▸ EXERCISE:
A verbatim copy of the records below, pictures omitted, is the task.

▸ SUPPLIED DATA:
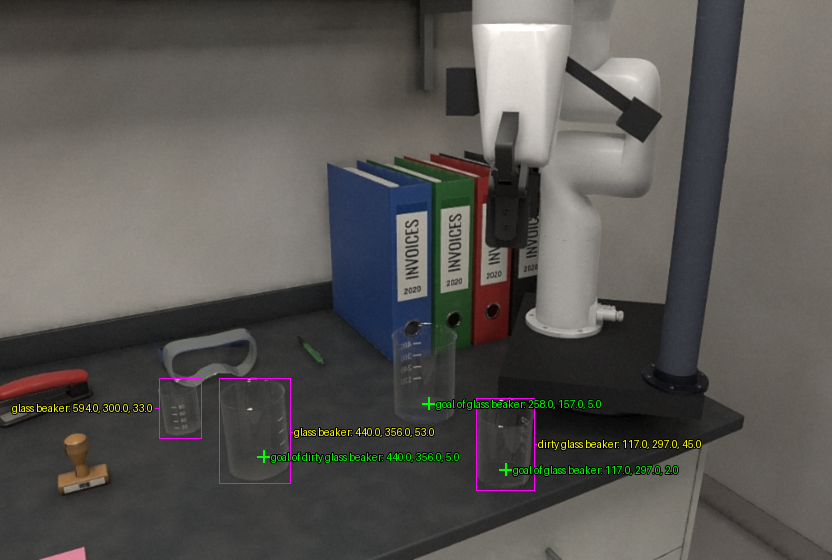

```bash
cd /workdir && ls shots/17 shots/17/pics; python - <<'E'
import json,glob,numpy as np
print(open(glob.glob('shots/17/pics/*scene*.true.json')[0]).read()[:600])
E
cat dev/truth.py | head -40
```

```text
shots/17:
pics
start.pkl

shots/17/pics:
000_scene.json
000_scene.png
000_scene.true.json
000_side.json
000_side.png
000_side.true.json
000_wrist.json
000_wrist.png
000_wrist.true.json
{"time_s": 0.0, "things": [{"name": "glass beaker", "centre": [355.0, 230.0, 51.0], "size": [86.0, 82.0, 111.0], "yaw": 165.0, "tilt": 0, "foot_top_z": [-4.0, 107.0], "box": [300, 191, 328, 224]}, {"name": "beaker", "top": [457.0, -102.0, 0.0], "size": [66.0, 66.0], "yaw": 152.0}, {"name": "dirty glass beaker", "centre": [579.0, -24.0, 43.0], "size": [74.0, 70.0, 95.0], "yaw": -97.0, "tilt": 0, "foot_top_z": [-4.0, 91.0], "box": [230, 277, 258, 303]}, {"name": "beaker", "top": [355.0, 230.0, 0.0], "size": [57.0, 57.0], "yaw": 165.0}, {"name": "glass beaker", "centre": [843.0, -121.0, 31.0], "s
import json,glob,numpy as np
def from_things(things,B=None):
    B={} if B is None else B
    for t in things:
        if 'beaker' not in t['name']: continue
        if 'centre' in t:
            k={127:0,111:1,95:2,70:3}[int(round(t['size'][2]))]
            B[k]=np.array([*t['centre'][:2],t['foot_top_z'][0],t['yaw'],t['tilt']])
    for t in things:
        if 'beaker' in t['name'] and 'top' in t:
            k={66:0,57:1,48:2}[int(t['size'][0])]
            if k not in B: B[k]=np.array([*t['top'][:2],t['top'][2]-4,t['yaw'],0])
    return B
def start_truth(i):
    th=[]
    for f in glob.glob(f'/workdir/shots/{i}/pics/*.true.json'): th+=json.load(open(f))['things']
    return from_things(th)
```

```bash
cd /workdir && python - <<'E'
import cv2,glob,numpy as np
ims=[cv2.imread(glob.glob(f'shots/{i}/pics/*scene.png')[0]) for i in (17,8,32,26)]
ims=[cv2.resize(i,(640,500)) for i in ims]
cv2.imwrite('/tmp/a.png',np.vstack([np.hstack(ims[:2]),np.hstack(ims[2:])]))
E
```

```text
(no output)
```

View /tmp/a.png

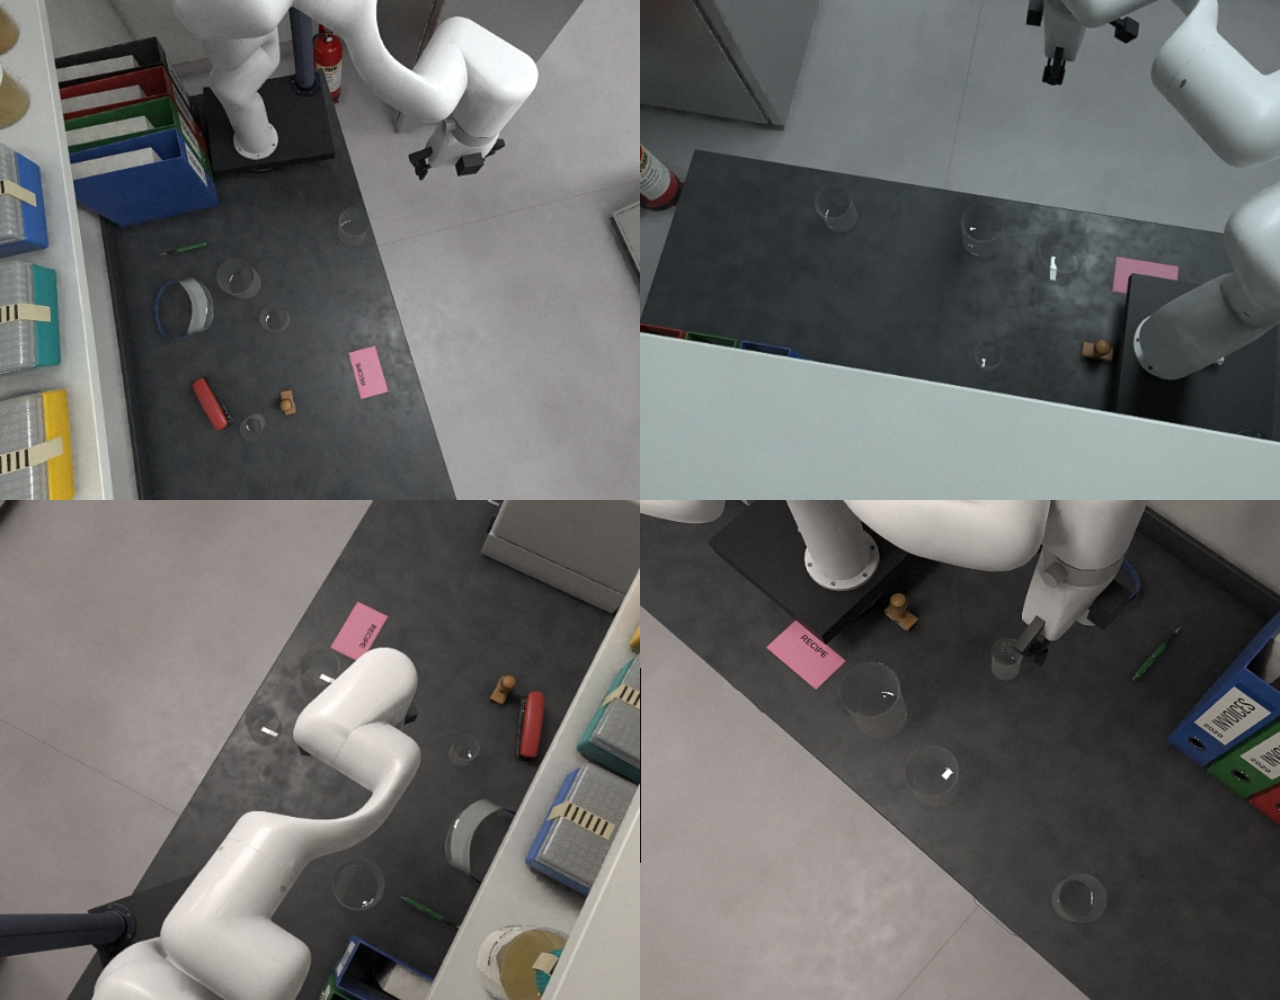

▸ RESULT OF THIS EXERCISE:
```bash
cd /workdir && ls shots/17 shots/17/pics; python - <<'E'
import json,glob,numpy as np
print(open(glob.glob('shots/17/pics/*scene*.true.json')[0]).read()[:600])
E
cat dev/truth.py | head -40
```

```text
shots/17:
pics
start.pkl

shots/17/pics:
000_scene.json
000_scene.png
000_scene.true.json
000_side.json
000_side.png
000_side.true.json
000_wrist.json
000_wrist.png
000_wrist.true.json
{"time_s": 0.0, "things": [{"name": "glass beaker", "centre": [355.0, 230.0, 51.0], "size": [86.0, 82.0, 111.0], "yaw": 165.0, "tilt": 0, "foot_top_z": [-4.0, 107.0], "box": [300, 191, 328, 224]}, {"name": "beaker", "top": [457.0, -102.0, 0.0], "size": [66.0, 66.0], "yaw": 152.0}, {"name": "dirty glass beaker", "centre": [579.0, -24.0, 43.0], "size": [74.0, 70.0, 95.0], "yaw": -97.0, "tilt": 0, "foot_top_z": [-4.0, 91.0], "box": [230, 277, 258, 303]}, {"name": "beaker", "top": [355.0, 230.0, 0.0], "size": [57.0, 57.0], "yaw": 165.0}, {"name": "glass beaker", "centre": [843.0, -121.0, 31.0], "s
import json,glob,numpy as np
def from_things(things,B=None):
    B={} if B is None else B
    for t in things:
        if 'beaker' not in t['name']: continue
        if 'centre' in t:
            k={127:0,111:1,95:2,70:3}[int(round(t['size'][2]))]
            B[k]=np.array([*t['centre'][:2],t['foot_top_z'][0],t['yaw'],t['tilt']])
    for t in things:
        if 'beaker' in t['name'] and 'top' in t:
            k={66:0,57:1,48:2}[int(t['size'][0])]
            if k not in B: B[k]=np.array([*t['top'][:2],t['top'][2]-4,t['yaw'],0])
    return B
def start_truth(i):
    th=[]
    for f in glob.glob(f'/workdir/shots/{i}/pics/*.true.json'): th+=json.load(open(f))['things']
    return from_things(th)
```

```bash
cd /workdir && python - <<'E'
import cv2,glob,numpy as np
ims=[cv2.imread(glob.glob(f'shots/{i}/pics/*scene.png')[0]) for i in (17,8,32,26)]
ims=[cv2.resize(i,(640,500)) for i in ims]
cv2.imwrite('/tmp/a.png',np.vstack([np.hstack(ims[:2]),np.hstack(ims[2:])]))
E
```

```text
(no output)
```

View /tmp/a.png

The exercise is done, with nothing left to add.